Latch Plots → A visualization engine that combines scientific computing with an intuitive UI, allowing for rapid figure generation.

By unifying these elements, LatchBio drastically shortens the time from data generation to discovery—from months to days, or even hours.

These innovations are already reshaping how biotech companies operate. ElsieBio, a machine learning-driven drug discovery startup (acquired by GSK), leveraged LatchBio to scale its computational workflows. Meanwhile, AtlasXOmics, a pioneer in spatial epigenomics, processes terabytes of ATAC-seq data on Latch to generate detailed scientific reports for their customers.

- What do you think the future of bioinformatics looks like?

For the longest time, biology worked like this: you had a hypothesis—maybe this gene affects this disease—and then you spent weeks, sometimes months running experiments in the lab to test it. Slow, tedious, and often a dead end.

With the rise of single-cell seuqencing, spatial transcriptomics, and AI-driven analysis, scientists can profile every single RNA and DNA molecule in a cell—all at once. Instead of starting in the lab, they can open their laptop, run computational analyses, visualize interactions, and test hypotheses before ever picking up a pipette.

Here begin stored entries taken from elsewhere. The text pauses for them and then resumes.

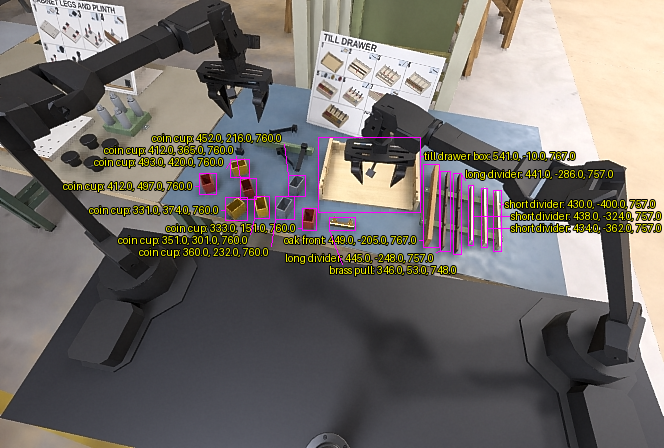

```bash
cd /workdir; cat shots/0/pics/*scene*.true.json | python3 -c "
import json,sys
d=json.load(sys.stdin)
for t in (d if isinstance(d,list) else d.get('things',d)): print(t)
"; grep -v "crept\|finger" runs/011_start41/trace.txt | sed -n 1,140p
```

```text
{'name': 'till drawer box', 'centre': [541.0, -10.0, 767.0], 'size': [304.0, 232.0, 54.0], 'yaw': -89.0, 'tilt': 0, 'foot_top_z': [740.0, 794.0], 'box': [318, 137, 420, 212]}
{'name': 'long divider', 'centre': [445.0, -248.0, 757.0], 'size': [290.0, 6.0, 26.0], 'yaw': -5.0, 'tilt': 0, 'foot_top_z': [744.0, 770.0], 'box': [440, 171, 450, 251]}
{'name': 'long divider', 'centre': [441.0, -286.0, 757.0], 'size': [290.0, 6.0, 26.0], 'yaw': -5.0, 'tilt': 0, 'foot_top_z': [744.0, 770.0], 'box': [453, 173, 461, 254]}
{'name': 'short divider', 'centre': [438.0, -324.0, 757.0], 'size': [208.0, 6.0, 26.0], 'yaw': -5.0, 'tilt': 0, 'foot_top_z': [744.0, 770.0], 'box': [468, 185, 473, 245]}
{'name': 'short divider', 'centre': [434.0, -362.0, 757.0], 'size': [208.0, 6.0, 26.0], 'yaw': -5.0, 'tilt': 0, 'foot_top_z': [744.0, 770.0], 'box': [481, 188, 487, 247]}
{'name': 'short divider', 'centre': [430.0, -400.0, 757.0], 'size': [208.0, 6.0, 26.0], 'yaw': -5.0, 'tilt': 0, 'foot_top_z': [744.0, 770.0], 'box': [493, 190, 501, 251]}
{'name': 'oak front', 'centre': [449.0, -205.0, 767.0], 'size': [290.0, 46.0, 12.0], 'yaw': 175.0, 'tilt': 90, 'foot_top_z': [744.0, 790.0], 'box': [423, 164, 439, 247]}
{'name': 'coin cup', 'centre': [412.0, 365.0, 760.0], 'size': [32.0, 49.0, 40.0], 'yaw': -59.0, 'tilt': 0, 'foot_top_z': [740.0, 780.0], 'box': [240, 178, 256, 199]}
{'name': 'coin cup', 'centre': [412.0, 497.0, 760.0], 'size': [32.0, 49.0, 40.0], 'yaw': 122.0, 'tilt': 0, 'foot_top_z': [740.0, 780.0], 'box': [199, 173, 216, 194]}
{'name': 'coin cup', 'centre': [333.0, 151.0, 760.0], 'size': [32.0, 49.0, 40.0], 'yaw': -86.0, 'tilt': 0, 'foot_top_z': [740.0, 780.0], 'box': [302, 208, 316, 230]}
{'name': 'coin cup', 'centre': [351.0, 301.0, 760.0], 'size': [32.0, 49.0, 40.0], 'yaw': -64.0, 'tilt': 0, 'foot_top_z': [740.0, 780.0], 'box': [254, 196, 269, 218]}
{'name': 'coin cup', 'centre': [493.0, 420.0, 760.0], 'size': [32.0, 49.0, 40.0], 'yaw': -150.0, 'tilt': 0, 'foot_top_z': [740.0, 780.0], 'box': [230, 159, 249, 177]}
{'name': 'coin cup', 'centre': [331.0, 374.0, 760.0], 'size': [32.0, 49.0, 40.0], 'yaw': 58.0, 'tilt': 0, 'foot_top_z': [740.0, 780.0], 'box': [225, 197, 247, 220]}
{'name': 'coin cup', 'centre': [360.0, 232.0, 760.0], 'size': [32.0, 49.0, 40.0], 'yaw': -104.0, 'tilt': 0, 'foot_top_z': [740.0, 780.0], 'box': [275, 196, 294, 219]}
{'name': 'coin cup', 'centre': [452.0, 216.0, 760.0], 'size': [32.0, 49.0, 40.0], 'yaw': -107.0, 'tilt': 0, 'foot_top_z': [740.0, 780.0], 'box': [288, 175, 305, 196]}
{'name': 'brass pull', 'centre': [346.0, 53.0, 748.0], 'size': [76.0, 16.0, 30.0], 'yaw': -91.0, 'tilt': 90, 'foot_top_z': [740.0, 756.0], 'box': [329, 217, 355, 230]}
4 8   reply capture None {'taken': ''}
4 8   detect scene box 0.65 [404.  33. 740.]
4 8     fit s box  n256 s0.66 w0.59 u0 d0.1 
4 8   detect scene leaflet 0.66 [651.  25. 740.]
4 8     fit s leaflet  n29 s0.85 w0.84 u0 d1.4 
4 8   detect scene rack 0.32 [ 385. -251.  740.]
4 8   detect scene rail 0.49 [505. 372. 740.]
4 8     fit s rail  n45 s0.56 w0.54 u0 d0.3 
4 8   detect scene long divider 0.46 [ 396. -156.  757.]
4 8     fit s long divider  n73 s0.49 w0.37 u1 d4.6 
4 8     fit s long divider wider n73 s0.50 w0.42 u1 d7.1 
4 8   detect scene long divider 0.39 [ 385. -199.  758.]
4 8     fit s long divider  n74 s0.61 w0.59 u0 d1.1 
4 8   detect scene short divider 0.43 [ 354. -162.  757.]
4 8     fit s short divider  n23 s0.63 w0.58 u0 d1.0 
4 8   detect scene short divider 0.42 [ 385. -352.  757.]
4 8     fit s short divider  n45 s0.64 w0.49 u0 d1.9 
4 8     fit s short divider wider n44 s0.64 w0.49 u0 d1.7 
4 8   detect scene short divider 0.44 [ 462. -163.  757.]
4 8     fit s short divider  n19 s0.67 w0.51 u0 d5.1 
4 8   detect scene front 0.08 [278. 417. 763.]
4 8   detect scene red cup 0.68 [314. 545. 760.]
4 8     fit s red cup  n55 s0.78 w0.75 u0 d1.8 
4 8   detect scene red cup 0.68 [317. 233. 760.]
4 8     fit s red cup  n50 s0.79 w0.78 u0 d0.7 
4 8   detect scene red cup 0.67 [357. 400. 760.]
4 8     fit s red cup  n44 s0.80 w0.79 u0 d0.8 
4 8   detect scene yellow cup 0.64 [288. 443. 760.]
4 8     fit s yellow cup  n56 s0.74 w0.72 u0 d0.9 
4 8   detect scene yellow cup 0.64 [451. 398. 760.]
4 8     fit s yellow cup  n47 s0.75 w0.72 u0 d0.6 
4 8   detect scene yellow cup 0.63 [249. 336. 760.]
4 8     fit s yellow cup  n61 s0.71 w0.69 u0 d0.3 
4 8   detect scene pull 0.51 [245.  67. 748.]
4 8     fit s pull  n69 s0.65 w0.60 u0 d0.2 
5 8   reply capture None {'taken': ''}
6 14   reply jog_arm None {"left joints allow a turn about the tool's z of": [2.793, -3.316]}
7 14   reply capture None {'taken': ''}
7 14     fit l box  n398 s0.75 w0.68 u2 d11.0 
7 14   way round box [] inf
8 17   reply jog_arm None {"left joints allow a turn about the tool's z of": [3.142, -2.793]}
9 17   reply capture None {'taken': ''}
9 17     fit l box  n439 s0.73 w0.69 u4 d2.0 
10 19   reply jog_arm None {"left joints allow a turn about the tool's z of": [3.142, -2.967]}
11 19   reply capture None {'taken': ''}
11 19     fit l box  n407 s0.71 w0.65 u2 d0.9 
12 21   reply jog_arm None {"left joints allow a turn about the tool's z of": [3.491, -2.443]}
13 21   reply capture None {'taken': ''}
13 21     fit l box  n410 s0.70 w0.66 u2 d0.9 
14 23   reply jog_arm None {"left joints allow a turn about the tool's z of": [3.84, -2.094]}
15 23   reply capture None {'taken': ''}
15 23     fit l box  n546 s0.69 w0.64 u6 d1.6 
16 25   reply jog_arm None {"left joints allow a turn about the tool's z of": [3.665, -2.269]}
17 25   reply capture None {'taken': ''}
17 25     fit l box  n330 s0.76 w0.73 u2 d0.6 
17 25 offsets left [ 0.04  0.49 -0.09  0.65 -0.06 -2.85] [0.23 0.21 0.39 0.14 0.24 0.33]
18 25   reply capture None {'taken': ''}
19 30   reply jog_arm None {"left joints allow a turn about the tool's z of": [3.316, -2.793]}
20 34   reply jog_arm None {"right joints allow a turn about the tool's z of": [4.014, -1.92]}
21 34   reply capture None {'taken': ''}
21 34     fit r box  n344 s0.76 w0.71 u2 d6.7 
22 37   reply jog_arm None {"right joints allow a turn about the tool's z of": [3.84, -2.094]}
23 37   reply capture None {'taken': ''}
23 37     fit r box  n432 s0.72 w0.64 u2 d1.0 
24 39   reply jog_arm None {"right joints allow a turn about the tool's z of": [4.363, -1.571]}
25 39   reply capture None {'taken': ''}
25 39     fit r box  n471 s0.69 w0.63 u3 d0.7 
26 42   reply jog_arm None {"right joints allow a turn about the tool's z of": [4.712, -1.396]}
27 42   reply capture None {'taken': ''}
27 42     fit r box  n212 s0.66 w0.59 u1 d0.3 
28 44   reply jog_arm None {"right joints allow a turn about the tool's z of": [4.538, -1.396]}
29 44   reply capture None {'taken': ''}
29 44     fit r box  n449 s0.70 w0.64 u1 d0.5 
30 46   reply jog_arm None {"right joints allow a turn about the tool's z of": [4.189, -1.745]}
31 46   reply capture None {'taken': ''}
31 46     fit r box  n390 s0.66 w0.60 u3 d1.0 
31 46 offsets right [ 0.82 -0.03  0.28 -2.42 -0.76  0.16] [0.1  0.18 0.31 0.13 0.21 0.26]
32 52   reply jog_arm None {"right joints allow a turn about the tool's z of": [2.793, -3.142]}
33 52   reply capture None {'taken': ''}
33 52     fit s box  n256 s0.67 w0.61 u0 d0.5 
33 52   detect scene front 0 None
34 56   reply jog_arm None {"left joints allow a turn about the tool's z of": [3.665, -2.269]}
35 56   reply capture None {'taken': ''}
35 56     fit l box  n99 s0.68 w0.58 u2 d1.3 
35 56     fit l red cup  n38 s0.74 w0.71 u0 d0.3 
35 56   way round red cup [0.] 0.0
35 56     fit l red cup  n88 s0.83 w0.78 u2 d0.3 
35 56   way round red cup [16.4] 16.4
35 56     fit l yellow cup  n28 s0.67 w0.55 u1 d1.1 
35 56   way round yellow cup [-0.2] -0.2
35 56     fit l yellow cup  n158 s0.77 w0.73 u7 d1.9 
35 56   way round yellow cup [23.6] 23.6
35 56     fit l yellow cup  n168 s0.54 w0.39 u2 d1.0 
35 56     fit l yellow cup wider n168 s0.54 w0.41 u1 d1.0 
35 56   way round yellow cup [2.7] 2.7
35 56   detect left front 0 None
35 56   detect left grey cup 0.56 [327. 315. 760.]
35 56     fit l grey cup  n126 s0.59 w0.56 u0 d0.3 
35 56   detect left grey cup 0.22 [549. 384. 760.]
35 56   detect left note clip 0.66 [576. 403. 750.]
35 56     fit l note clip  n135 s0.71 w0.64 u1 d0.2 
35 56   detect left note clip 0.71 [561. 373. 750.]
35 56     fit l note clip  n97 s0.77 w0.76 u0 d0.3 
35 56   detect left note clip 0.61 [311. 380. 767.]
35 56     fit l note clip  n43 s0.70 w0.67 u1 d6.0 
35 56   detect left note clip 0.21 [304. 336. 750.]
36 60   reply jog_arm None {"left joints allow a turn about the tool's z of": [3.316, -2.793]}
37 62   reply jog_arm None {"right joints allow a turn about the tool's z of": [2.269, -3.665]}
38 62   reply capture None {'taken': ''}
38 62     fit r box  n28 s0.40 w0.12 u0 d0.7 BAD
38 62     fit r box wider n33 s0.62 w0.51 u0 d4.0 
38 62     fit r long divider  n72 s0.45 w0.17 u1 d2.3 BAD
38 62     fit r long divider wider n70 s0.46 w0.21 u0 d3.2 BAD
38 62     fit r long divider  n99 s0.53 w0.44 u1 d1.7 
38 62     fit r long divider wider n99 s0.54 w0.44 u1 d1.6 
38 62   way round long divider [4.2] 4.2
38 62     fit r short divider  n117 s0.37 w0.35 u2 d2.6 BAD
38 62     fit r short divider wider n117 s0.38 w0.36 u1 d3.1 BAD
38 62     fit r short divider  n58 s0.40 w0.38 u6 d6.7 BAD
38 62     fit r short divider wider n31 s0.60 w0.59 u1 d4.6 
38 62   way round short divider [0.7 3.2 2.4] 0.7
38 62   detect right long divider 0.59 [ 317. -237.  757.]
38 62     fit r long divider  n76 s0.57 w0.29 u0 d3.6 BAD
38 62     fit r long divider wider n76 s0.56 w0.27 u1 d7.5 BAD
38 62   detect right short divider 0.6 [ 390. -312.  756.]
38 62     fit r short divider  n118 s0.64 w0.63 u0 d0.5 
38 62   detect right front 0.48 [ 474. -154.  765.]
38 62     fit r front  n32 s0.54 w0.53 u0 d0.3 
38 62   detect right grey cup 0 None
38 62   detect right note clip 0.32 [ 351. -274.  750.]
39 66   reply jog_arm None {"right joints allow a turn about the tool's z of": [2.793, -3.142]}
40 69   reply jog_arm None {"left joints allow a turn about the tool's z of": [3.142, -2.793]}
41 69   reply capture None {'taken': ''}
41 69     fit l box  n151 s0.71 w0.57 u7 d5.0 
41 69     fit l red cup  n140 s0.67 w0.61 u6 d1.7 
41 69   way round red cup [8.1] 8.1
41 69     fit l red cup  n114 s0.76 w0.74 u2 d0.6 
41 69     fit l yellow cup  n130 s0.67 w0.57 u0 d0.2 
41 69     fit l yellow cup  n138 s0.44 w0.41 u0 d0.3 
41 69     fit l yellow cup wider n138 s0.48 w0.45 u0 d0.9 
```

This doesn’t replace the wet lab—it makes it faster and more targeted. Scientists can zero in on the most promising experiments, cutting months off the research cycle. In the end, this means faster drug discovery, better treatments, and breakthroughs at a scale we’ve never seen before.

A new era for Bioinformatics

As biology becomes more data-intensive, the need for accessible, scalable, and user-friendly bioinformatics platforms has never been greater. With leaders like Hannah Le shaping the future of LatchBio, scientists worldwide can harness the power of advanced computational biology—without needing expertise in cloud computing.

By breaking down the technical barriers in bioinformatics, LatchBio is accelerating the next generation of discoveries in genomics, proteomics, and drug development. The future of precision medicine may well be shaped by platforms like these—where science, data, and computing converge seamlessly.